After two weeks of driving the school bus, she took on the challenge of driving a YBS bus along the No 21 line.
“Since I began driving the YBS bus, passers-by and other drivers fix their gaze on me whenever my bus passes them. They looked interested and surprised,” she said.
“Over the past six months, I have gained many loyal customers. They choose my bus even if there are two or more No 21 buses at the stop. They say they want the bus with the woman driver.”
During a recent week-long break, passengers asked after Ma Myat Yi Mon, worrying that she had quit her job.

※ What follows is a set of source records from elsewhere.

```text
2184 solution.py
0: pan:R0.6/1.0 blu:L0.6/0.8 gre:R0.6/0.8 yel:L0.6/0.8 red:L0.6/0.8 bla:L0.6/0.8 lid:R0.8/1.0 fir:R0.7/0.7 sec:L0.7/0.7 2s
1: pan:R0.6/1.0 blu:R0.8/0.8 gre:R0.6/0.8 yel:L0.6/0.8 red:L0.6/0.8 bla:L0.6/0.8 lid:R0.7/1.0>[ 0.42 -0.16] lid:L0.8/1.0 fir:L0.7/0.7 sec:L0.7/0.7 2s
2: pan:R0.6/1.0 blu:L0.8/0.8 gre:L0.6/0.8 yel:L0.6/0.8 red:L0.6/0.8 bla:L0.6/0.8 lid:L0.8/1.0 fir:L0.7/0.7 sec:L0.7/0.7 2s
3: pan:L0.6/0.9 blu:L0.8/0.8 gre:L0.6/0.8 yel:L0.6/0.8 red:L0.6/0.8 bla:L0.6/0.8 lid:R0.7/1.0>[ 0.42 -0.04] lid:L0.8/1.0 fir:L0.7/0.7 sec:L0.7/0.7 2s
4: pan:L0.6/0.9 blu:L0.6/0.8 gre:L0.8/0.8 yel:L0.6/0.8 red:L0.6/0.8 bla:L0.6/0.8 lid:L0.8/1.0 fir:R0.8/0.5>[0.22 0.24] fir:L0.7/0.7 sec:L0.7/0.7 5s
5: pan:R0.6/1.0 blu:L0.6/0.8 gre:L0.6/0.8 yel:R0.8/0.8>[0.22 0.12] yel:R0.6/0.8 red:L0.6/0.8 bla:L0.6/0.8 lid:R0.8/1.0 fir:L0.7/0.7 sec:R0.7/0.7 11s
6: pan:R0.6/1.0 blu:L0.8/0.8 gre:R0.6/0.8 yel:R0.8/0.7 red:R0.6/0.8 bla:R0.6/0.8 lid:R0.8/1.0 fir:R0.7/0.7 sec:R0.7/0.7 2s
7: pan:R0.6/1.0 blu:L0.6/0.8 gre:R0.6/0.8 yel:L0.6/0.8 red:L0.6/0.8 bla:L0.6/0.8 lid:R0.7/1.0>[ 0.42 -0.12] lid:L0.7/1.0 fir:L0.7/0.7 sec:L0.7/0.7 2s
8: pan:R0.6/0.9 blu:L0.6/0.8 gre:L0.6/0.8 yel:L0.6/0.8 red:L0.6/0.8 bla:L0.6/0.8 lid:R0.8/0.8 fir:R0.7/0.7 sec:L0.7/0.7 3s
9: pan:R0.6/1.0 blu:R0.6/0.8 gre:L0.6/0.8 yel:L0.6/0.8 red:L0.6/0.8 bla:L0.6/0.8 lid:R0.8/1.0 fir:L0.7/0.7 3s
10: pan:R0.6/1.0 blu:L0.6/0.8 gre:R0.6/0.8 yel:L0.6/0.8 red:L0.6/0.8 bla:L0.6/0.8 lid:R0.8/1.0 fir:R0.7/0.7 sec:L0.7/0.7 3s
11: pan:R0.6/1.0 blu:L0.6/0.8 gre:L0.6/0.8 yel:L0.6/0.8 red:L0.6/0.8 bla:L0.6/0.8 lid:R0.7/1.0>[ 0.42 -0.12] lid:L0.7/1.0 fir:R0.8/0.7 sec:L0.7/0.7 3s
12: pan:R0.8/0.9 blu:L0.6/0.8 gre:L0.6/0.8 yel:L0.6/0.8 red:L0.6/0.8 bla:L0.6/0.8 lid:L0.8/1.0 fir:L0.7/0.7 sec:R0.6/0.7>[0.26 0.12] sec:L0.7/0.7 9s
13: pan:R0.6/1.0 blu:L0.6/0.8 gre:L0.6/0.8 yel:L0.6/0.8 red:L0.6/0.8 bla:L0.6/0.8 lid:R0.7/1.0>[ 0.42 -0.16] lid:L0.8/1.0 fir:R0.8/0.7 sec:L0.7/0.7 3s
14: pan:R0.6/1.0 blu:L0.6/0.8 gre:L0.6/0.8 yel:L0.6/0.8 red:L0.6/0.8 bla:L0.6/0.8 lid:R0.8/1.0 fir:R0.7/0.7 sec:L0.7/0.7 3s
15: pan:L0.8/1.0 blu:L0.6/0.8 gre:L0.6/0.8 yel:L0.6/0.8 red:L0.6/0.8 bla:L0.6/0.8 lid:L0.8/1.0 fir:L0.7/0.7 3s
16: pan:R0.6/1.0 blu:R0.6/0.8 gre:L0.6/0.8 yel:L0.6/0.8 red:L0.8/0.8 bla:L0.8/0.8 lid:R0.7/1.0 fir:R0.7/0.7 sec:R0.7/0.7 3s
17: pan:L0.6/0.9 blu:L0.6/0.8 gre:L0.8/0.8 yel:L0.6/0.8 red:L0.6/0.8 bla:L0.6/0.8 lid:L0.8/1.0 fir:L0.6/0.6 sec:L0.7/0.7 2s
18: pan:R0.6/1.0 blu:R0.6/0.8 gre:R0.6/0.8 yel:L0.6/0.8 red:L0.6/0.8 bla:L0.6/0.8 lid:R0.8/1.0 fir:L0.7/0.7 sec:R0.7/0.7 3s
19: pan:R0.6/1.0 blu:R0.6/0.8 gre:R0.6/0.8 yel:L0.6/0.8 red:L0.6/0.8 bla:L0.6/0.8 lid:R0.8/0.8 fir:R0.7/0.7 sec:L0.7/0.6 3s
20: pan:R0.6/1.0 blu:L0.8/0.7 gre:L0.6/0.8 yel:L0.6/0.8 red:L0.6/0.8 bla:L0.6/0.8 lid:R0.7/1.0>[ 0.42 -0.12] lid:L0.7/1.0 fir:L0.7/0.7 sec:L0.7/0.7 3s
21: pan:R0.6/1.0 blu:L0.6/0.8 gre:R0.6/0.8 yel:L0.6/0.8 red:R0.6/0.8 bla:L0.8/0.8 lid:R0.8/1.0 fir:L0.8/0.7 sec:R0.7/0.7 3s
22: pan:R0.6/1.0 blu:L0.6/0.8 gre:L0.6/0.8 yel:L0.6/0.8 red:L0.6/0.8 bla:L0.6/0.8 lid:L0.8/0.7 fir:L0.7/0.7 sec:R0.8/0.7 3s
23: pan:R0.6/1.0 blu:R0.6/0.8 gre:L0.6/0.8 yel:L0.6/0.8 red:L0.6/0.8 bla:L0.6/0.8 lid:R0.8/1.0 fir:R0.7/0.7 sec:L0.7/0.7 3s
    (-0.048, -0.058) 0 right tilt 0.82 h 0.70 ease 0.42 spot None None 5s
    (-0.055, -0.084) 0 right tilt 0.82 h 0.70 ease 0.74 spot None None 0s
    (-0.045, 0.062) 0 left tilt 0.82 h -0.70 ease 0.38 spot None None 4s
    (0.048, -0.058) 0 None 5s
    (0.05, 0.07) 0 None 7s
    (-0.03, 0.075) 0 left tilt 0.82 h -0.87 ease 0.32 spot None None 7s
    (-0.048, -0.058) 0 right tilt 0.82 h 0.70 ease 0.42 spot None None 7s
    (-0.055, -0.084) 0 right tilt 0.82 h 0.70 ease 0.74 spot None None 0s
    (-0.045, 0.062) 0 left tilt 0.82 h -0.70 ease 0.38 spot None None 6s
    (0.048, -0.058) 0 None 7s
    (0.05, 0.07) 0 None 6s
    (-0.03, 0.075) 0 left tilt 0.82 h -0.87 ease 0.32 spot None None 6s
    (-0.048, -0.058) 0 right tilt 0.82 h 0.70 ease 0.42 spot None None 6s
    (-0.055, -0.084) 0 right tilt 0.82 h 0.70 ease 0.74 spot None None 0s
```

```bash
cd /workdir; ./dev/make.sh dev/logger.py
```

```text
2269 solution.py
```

“They say women are patient, they do not fight for passengers and a bus with a woman driver is safer than a bus driven by a man,” she said.
Safety first
Bus drivers in Yangon are notorious for not following road rules, driving at breakneck speeds, and fighting for passengers. On July 7, a combination of all three resulted in tragedy in north Yangon.
Eyewitness accounts say the driver of the No 55 bus merged into oncoming traffic in an attempt to overtake another bus and collided head-on with the No 37, killing 10 passengers, and injuring over 40 others near Shwe Nyaung Bin shrine in Htaukyant, Mingaladon township.
Perhaps preemptively, the YBS’s governing body, the Yangon Region Transport Authority (YRTA), began a recruiting drive for women bus drivers in May, urging them to enrol in a three-week driver training course. With the second batch of graduates emerging soon, the third course is now open for enrollment. But so far, only one woman has applied.
YRTA training graduates will receive a monthly salary of K300,000 plus K150,000 worth of entitlements. Few bus companies offer a stable monthly wage, with many paying drivers a daily wage of K15,000 to K20,000 with small bonuses for completed routes.
“Women are patient. I hope employing more women can help reduce road accidents caused by reckless driving,” said Dr Maung Aung, secretary of the YRTA.
After seeing the success of Ma Myat Yi Mon, Ko Tayoke Lay plans to start a women’s only bus driver training course of his own.
“Men drive with greed and anger. They do not respect customers’ rights and they are undisciplined. I want to replace the men with women drivers,” he said.
Ma Myat Yi Mon concedes her male colleagues might have one advantage: men are able to answer nature’s call just about anywhere.
“I dare not drink too much water. There are no toilets anywhere.”